I told Gallo it was a wild coincidence, this prevalence of death, two vibrant lives drawing to an abrupt close — first Ashley, now Cordova. Granted, he wasn’t technically dead, but given the kind of life he’d lived, he was—unresponsive, his spirit locked forever inside him, or else, it had already fled.

“It’s not a coincidence,” Gallo snapped, as if she found the word insulting. “He was finished, don’t you see? Men and women who have fulfilled what they meant to, those who have found answers to a few grave questions about life — not all of the answers, but a few—they end their lives when they choose. They’re ready. And he was. He’d lived exactly as he wanted — wildly, insanely—and now he’s ready for the next. He’s wrung every drop of life out of himself, leaving only dried-up piles of nerves and bones. I know as sure as I know my own name he’ll be dead within a matter of months.”

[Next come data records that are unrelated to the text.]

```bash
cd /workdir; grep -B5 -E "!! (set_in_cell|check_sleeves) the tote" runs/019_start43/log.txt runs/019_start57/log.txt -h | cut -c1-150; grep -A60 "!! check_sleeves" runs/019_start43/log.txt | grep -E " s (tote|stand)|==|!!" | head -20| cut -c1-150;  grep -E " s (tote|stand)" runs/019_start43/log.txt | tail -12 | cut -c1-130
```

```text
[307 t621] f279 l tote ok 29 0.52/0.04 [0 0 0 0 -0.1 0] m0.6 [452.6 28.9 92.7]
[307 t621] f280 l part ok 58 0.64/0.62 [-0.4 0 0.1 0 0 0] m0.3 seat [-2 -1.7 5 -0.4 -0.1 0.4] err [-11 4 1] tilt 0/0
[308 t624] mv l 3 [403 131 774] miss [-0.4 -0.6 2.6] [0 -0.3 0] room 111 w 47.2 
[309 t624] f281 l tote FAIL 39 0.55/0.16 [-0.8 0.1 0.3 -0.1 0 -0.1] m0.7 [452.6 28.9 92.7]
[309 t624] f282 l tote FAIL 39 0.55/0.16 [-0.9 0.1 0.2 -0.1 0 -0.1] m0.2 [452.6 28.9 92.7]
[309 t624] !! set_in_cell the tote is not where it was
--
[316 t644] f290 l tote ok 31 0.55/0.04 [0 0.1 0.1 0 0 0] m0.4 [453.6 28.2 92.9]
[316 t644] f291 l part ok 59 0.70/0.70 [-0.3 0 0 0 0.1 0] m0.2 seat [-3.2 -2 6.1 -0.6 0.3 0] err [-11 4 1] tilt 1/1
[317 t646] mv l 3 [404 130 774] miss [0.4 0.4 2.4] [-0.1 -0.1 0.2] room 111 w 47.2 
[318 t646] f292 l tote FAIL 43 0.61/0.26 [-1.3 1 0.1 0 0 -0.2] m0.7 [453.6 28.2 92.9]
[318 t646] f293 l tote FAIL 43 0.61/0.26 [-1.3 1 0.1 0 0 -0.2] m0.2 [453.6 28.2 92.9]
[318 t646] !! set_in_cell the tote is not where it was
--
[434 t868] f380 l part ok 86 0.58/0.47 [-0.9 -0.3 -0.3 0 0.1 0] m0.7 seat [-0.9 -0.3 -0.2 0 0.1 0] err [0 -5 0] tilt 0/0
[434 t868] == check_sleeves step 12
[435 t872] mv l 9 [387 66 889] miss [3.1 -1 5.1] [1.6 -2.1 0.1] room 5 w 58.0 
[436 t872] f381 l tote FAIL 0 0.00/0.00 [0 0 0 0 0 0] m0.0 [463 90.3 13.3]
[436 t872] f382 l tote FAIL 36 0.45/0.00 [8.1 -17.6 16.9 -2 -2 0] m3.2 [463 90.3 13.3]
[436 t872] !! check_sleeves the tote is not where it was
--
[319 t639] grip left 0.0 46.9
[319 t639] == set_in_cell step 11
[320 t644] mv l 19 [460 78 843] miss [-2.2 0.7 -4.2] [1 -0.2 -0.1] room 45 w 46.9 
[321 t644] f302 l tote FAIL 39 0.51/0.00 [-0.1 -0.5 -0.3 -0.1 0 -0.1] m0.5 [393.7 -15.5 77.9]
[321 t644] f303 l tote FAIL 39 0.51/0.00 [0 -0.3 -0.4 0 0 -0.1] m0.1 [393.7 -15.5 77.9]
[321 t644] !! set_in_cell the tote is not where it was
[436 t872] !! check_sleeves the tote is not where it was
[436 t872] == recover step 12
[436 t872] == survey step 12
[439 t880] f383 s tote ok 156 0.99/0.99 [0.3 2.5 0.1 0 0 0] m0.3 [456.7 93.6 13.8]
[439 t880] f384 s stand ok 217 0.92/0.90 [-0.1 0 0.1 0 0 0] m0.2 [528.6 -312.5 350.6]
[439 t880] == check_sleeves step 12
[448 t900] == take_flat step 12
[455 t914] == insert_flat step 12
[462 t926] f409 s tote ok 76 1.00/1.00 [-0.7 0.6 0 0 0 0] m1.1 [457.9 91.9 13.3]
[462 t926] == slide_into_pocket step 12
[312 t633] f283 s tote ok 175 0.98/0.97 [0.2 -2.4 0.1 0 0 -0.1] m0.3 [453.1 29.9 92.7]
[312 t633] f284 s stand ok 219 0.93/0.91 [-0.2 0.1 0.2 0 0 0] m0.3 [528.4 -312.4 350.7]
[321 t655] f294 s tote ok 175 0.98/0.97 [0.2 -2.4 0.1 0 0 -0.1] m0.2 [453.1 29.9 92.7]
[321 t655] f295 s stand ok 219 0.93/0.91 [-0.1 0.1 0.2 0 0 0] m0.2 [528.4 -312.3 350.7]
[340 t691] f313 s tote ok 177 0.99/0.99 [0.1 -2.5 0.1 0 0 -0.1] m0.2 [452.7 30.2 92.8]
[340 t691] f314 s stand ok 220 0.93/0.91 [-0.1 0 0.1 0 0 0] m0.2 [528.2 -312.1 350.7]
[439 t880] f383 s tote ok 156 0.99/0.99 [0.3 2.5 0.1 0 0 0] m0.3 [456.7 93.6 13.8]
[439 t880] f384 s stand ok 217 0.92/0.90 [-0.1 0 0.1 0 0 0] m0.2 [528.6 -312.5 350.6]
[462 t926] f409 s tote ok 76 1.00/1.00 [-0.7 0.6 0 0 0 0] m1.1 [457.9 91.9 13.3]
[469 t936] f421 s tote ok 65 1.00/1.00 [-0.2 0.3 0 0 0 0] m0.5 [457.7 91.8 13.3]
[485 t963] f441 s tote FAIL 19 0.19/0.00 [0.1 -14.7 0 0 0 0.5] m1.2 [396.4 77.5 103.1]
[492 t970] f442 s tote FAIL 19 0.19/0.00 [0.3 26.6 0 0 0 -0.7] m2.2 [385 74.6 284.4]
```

I’d found Gallo’s demeanor startlingly efficient and brisk for a woman who’d just lost the focus of her life, the sun that had ordered her days. But then she lifted her head and I saw there were tears in her eyes — waiting for me to leave, so they could slide freely down her sunken cheeks. Silently she led me downstairs to the front door, extended her hand with a brusque “I’ll see you”—a statement we both knew was false. And though I didn’t especially like Inez Gallo and she hadn’t exactly warmed to me, we’d come to a sort of unspoken understanding, found on a surprising patch of common ground: both of us spectators swept up in the wild squall that was Cordova.

And now here he was, less than two feet away.

And he was a fragile old man.

I’d been fighting no one. The crimes, the horrors I’d tried and found Cordova guilty of, seemed laughable now, considering the fact that, all those moments I’d been so certain he was outmaneuvering me, he’d been right here — probably sitting peacefully like this in front of this very window.

I couldn’t help but be awed by the shock of it.

Even like this he was having the last word.

Strange emotion abruptly swelled in my throat. It might have been a laugh or just as easily a sob. Because I realized, staring at this man, that I was actually just staring at myself, at what I’d become much sooner and more suddenly than I’d ever know. Life was a freight train barreling toward just one stop, our loved ones streaking past our windows in blurs of color and light. There was no holding on to any of it, and no slowing it down.

It was so calm standing next to him, so lonely. I swore I could hear his breathing, every breath he borrowed from the world then set free. It wasn’t the simple lungs of an ordinary man, but the faint howl of a gust of wind as it snagged the rocks of some far-off bluff by the sea. I wondered — another unchecked wave of feeling rising in my chest — what in the hell I was going to say to him after all this, all I’d done and come to see — if I had the nerve to say anything at all.

Or maybe, like a child encountering the reassembled bones of a dangerous species of dinosaur he’d dreamed about, read about with a flashlight under a comforter for nights and days, maybe I was going to simply reach out and touch his shoulder, wondering if in that touch I could get a sense of what he must have been like when he was alive, in his prime, roaming the Earth, a force of nature, when he wasn’t silent grayed bones on display, but something splendid to behold.

In the end, all I did was pull up a chair and sit down beside him.

And together, for what seemed like hours, we did nothing but stare out at that empty lawn, which seemed to hold in its strict boundaries and flawless green, the empty space in which we could pile our memories and questions, what we’d once loved but let go of, taking silent inventory of it all. When I became aware of the music again, piano music, a pale, listless approximation of what Ashley would have played, I realized then that all I was going to say to the man was “thank you.”

I did. Then I rose and left, not looking back.